At the same time, EMC faithfully held dialogues to discuss ministry and theology with United Methodism’s missions bureaucracy. The talks proved to be fruitless, but the call to missions message was being spread.
In those dire times, The Mission Society for United Methodists was independently formed and christened in 1984. There was a definite need for a supplemental mission-sending agency in that era. The Mission Society began because of a widely perceived movement of the General Board of Global Ministries (GBGM) away from ministry that had a specific objective of helping people come to faith in Jesus Christ. Furthermore, there was a dramatic reduction in the number of missionaries being sent by the UM Church around the world.
In 1968, there were 1,650 missionaries serving outside the United States at the time of the Methodist and Evangelical United Brethren (EUB) merger. Unfortunately, by the early 1980s, the GBGM slashed its missionary ranks to slightly over 500. Those numbers eventually dropped even further.
Looking back several decades later, the politically-charged era of the times and the inflexible progressivism of the GBGM are different today. Nevertheless, the pain that took place many years ago over missions within our denomination is indisputable and authentic. As Good News celebrates 50 years of ministry within The United Methodist Church, we share the following adapted report on the debate over missions within our denomination by Dr. Riley B. Case, author of Evangelical & Methodist: A Popular History (Abingdon). – Good News
By Riley Case-
At the time of the emergence of Good News, Methodist seminaries were caught up in the radicalism of the age and began redefining words such as “salvation,” “commitment,” and “evangelism.” Professors began stressing that the kingdom of God was this-worldly and was related to political and economic justice. There was cynicism and sometimes outright hostility toward local churches rooted in the thinking of the past. The seminaries became centers of criticism for those who stressed a “personal” rather than a “social” gospel. In the ensuing controversies, traditional evangelism was often pitted against social justice. These controversies carried over to the missionary outreach of the Church. The Church, it was maintained, needed to send out new and different kinds of missionaries, if it sent out missionaries at all.

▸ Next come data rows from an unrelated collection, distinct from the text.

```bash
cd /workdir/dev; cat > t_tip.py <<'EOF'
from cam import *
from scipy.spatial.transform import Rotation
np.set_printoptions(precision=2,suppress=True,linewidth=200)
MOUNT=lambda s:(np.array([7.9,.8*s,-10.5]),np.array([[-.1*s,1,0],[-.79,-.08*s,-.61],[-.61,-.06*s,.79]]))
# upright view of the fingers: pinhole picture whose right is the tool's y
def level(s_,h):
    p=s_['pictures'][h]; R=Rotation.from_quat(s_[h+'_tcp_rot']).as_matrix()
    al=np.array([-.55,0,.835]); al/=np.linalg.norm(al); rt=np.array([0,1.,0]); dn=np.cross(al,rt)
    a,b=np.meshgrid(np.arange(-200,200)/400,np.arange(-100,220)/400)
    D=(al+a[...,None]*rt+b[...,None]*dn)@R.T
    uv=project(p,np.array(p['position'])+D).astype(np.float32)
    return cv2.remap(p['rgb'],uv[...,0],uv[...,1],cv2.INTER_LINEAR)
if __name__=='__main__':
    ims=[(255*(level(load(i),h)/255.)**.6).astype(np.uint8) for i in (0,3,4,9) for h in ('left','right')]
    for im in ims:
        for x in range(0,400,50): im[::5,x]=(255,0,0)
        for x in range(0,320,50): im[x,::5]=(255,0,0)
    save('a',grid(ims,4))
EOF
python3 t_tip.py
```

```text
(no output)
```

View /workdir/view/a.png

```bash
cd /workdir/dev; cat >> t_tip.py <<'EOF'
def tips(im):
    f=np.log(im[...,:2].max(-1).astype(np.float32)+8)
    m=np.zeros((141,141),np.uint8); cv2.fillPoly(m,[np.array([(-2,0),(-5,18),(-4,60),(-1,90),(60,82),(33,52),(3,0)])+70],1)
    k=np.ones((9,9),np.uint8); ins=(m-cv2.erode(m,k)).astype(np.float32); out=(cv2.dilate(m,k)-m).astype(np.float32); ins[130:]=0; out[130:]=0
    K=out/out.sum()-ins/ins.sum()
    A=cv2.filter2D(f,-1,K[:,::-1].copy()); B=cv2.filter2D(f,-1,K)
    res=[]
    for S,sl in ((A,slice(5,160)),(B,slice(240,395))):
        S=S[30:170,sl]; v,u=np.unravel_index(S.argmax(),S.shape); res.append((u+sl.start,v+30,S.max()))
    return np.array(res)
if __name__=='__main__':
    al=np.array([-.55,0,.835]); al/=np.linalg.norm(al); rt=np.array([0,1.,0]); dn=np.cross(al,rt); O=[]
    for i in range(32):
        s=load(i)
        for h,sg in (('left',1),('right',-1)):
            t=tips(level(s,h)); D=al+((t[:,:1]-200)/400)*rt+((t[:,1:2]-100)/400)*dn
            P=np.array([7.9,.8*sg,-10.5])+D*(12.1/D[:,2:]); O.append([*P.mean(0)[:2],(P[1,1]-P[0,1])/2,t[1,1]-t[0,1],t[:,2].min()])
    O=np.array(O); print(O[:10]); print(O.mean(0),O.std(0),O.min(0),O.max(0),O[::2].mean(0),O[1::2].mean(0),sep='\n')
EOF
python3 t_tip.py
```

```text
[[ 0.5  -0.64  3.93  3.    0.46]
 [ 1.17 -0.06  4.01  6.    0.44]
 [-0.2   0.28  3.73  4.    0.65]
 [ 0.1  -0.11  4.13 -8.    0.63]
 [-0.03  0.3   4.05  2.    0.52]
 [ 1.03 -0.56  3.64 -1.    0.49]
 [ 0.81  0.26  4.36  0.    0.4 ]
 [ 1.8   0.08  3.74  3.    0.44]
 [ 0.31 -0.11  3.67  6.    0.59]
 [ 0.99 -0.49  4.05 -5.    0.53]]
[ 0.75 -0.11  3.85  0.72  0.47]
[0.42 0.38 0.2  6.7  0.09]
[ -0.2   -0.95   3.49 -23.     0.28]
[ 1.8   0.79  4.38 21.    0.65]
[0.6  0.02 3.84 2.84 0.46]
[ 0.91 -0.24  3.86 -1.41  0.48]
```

Good News’s major concerns about missions in the early days of the movement were directed primarily to the lack of fervor in the local church.
As the chair of the Good News board, Dr. Philip Hinerman, senior pastor of Park Avenue Church in Minneapolis, attended the annual Board of Missions meeting. “I heard or read not one word about the need to reach men who are forever lost without Jesus Christ,” wrote an astonished Hinerman in a 1972 Good News magazine article entitled “Missions Without Salvation.”
In the following issue, Dr. David Seamands, senior pastor of the Wilmore United Methodist Church in Kentucky, wrote “Missions Without Salvation, Part II.” Seamands, part of a well-known missionary family, had spent sixteen years in India, was a member of the Good News board, and had been noting with alarm the seismic ideological shifts in mainline mission philosophy. He wrote, “A new concept of mission which, as far as we evangelicals are concerned, violates the very premises of the Gospel as found in the Scriptures.” Seamands delineated the ideology that accompanied the new concept of “mission”:
• The new concept of mission sees no relevance in reaching the unevangelized. God is most active in the sociopolitical revolutionary movements of our time.
• Salvation no longer means God reconciling sinners to himself, but in the overcoming of economic and political evil powers.
• Christ is not the atoning Son of God, but the one who started the whole process of secularizing and humanizing world history.
What Hinerman and Seamands articulated helped make sense out of the uneasy feelings evangelicals were having about the missions direction of the denomination. Of special concern was the claim that it was specifically evangelicals who were not being accepted as missionaries and evangelicals on the field who were not being returned.
After a period of prayer and searching, Seamands invited 70 pastors and laypersons to meet for a missions consortium. The February 1974 retreat brought together a large, diverse group that agreed the historic Methodist missions legacy should not be given over to alien ideology. Those in attendance formed themselves into the Evangelical Missions Council (EMC), pledged themselves to the cause of missions, and agreed to seek conversations with the newly formed General Board of Global Ministries.
Unfortunately, the first meeting was not a hopeful start for those who believed dialogue would aid understanding and working together by an alienated constituency. EMC representatives were disturbed at what appeared to be either deliberate obfuscation to avoid having to answer the issues or total ignorance of the issues being raised by evangelicals, all in a climate of hostility and condescension. It seemed as if the board had shifted to the view that “evangelism,” at least as traditionally understood as winning persons to Jesus Christ, was, in fact, a hindrance to the real work of the Church.
For evangelicals, “dialogues” with the board served as a reality check. GBGM leaders did not see Good News or the Evangelical Missions Council or evangelicals as having any legitimate contribution to make to the task that GBGM had outlined for itself in the world.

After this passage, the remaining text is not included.